The ISA did not stop. It runs alongside, doing a different job. We use it for money we might want access to before pension age: medium-term investment goals, a tax-free pot we could reach if circumstances change. We do not treat the ISA as secondary. We treat it as the right tool for a different pool of money.

The thing we genuinely wish someone had told us earlier is this: the SIPP and ISA are not in competition. They solve different problems. The SIPP solves the problem of tax-efficient retirement savings where you can tolerate the lock-in. The ISA solves the problem of accessible, flexible investment growth. Run both, in the right proportions, and you are using two of the most powerful financial tools available to UK earners at the same time.

What to do

Step 1. Take the full employer match on your workplace pension, no exceptions.

If your employer will contribute an additional percentage of your salary conditional on you contributing, that contribution is a pay rise in everything but name. Maximise it. If you do not know your employer’s match terms, check today.

Step 2. Open a SIPP if you do not have one.

Opening a SIPP takes roughly twenty minutes online. We use Vanguard for ours. It is clean, low cost, and straightforward to set up recurring contributions. AJ Bell is also worth looking at for a broader investment range. Hargreaves Lansdown if you want the widest fund options and strong customer service. Our full SIPP guide walks through what to look for in choosing a provider.

Step 3. Start your SIPP contribution at whatever is realistic, and build toward 10% of gross salary.

10% of gross salary into the SIPP is a meaningful target for higher rate taxpayers. On a £55,000 salary that is £458 gross per month, which costs around £275 net after 40% relief. You do not need to start there. We did not. Start at 3% or 5%, contribute for a year, claim your first self-assessment rebate, and then decide whether to increase. The rebate tends to do the persuading.

Step 4. Allocate 5% to 7% of gross salary into a stocks and shares ISA.

This is for money with a time horizon shorter than retirement, or for any savings you want to be able to access before age 57. If your emergency fund is already in place, this is your accessible investment pot outside the pension wrapper. We cover how the ISA wrapper works in our stocks and shares ISA explainer, and which platforms we actually use and rate in our ISA platforms guide.

Step 5. Claim your higher rate relief every year via self-assessment.

SIPP providers using relief at source, which most retail platforms do, automatically claim 20% from HMRC on your behalf. The additional 20% for higher rate taxpayers does not come automatically. You have to submit a self-assessment return and claim it. It is your tax money. Go and get it every year.

Step 6. If your income falls between £100,000 and £125,140, treat SIPP contributions as a priority.

In that band, HMRC tapers your personal allowance and creates an effective marginal tax rate of 60% on that income. Every pound contributed to your SIPP reduces your adjusted net income. Bring your income below £100,000 through SIPP contributions and you restore your full personal allowance and remove that 60% rate. The salary sacrifice article covers how pension contributions through your employer can achieve the same effect without needing a separate SIPP claim.

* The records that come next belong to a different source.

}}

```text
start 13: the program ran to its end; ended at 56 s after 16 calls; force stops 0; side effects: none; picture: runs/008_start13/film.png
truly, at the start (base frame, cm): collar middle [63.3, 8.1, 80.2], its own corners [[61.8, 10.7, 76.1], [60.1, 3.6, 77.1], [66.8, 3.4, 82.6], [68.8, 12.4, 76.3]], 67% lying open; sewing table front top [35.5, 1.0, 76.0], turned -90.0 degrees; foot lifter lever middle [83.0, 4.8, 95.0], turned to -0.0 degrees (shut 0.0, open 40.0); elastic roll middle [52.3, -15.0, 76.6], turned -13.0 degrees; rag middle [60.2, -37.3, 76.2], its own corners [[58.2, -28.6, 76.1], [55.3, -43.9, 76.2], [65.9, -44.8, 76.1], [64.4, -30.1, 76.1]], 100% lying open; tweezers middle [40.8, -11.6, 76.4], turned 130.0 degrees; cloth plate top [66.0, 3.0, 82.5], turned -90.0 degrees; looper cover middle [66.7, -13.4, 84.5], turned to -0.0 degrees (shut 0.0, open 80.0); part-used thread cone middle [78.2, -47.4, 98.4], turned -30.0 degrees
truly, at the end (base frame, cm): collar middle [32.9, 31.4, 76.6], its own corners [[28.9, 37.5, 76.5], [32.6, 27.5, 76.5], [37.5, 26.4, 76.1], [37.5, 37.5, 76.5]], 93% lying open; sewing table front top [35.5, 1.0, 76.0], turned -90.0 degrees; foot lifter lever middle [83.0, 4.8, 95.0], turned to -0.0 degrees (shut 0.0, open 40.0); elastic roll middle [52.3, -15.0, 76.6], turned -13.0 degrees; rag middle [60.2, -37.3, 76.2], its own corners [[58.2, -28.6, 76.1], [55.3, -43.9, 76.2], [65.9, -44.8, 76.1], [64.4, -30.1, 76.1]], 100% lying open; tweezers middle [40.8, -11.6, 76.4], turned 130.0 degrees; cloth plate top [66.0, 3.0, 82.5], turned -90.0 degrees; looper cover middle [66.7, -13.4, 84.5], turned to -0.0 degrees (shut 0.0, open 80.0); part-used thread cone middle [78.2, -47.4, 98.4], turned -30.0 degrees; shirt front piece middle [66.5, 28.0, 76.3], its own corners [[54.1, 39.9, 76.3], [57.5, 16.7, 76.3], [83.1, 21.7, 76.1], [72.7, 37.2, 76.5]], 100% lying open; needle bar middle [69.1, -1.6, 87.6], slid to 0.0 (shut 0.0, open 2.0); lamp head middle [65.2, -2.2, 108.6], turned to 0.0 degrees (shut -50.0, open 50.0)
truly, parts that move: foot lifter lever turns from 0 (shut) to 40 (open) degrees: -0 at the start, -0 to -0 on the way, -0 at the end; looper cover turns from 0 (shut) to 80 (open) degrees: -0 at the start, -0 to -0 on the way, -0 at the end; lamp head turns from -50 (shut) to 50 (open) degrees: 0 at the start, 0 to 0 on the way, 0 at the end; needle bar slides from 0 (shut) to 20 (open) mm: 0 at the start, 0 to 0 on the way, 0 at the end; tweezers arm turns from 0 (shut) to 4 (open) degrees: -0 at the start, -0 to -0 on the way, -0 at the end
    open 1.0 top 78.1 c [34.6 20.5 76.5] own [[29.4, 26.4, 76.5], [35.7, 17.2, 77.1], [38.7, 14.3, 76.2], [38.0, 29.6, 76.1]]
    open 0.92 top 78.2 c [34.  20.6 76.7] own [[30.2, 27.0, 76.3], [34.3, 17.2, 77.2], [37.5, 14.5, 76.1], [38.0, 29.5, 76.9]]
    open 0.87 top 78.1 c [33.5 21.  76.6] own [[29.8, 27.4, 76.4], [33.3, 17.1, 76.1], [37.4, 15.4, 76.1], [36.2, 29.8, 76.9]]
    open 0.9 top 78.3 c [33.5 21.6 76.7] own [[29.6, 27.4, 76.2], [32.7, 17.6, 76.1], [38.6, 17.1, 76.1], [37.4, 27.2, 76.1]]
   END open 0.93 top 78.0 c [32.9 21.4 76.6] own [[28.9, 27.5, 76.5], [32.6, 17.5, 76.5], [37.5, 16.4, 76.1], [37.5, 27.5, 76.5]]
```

The ISA and the SIPP are two wrappers doing two different jobs. The ISA gives you flexibility and tax-free access whenever you need it. The SIPP gives you the government’s contribution on top of your own money, locked away until you stop working. Both are genuinely useful. The mistake is running only one of them, or running them without understanding what each one is actually doing. Once you see the numbers clearly, the split almost decides itself.